Personally I loved the atmosphere in Otaru, so I wished we had chosen to spend the night there and not go back to Sapporo. Of course, it is best to do both spread out over two days.
What is a good itinerary?
Personally I went over a three-day weekend and spent time only in Sapporo and Otaru. If you have more time, I recommend spending some time at one of the ski resorts close to Sapporo such as Sapporo Kokusai or Kiroro Ski Resort. Of course you can go even further afield to Hakodate and Lake Toyako. We are able to plan your trip for you if you need help, check out https://omakase-tour.com/customized-holiday/
Other festivals in Hokkaido
I have never been to these, but there are a couple of other snow festivals in Hokkaido.

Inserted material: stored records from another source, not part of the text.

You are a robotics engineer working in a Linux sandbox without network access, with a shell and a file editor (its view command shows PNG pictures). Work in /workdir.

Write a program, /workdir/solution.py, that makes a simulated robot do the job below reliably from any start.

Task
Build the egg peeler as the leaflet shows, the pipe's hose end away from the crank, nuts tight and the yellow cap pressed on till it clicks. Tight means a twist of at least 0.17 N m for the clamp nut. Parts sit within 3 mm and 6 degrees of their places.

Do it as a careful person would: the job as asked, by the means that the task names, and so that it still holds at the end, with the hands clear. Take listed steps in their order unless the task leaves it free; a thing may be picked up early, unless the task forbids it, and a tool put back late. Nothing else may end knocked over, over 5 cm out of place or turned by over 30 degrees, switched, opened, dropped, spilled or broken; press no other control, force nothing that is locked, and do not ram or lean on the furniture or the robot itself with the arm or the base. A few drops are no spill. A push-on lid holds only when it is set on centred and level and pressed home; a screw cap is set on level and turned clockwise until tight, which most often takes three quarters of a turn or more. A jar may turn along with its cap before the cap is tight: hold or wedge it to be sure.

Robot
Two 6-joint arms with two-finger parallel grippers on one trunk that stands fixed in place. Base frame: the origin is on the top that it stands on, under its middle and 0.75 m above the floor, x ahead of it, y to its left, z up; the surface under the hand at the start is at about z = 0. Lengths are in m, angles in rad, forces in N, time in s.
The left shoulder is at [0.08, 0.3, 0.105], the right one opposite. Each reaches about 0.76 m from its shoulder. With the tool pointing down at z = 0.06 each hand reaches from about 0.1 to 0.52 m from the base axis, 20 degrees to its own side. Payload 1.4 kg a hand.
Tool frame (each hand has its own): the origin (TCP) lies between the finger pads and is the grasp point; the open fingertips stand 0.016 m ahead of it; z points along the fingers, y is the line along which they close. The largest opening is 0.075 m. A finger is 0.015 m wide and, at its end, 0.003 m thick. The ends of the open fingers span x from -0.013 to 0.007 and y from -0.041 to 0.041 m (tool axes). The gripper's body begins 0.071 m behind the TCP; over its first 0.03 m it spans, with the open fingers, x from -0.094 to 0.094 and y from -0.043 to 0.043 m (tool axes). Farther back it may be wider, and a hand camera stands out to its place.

There is the Asahikawa Winter Festival, which is held at the same time as the Sapporo Festival so can also be combined in one visit. They have gigantic snow sculptures, even bigger than in Sapporo. They actually hold the World Record for the largest snow sculpture, a 30m tall fortress made in 1994. They also have night illuminations, fireworks and playgrounds for kids.
There is also the Chitose Lake Shikotsu Ice Festival which is held at Lake Shikotsu within Shikotsu-Toya National Park, 45 minutes from Sapporo. The highlight is said to be the colourful light displays at night, they look like something out of Candyland. There are plenty of ice sculptures, a large ice slide and an ice skating rink, along with many stalls selling food and local products. If you visit this festival you should stay the night as Lake Shikotsu is a popular onsen area so you can warm up in the hot spring after freezing during the festival.
PLEASE NOTE THAT THESE FESTIVALS ARE CANCELLED FOR 2021 DUE TO CORONAVIRUS. Use this guide as motivation to plan for next year.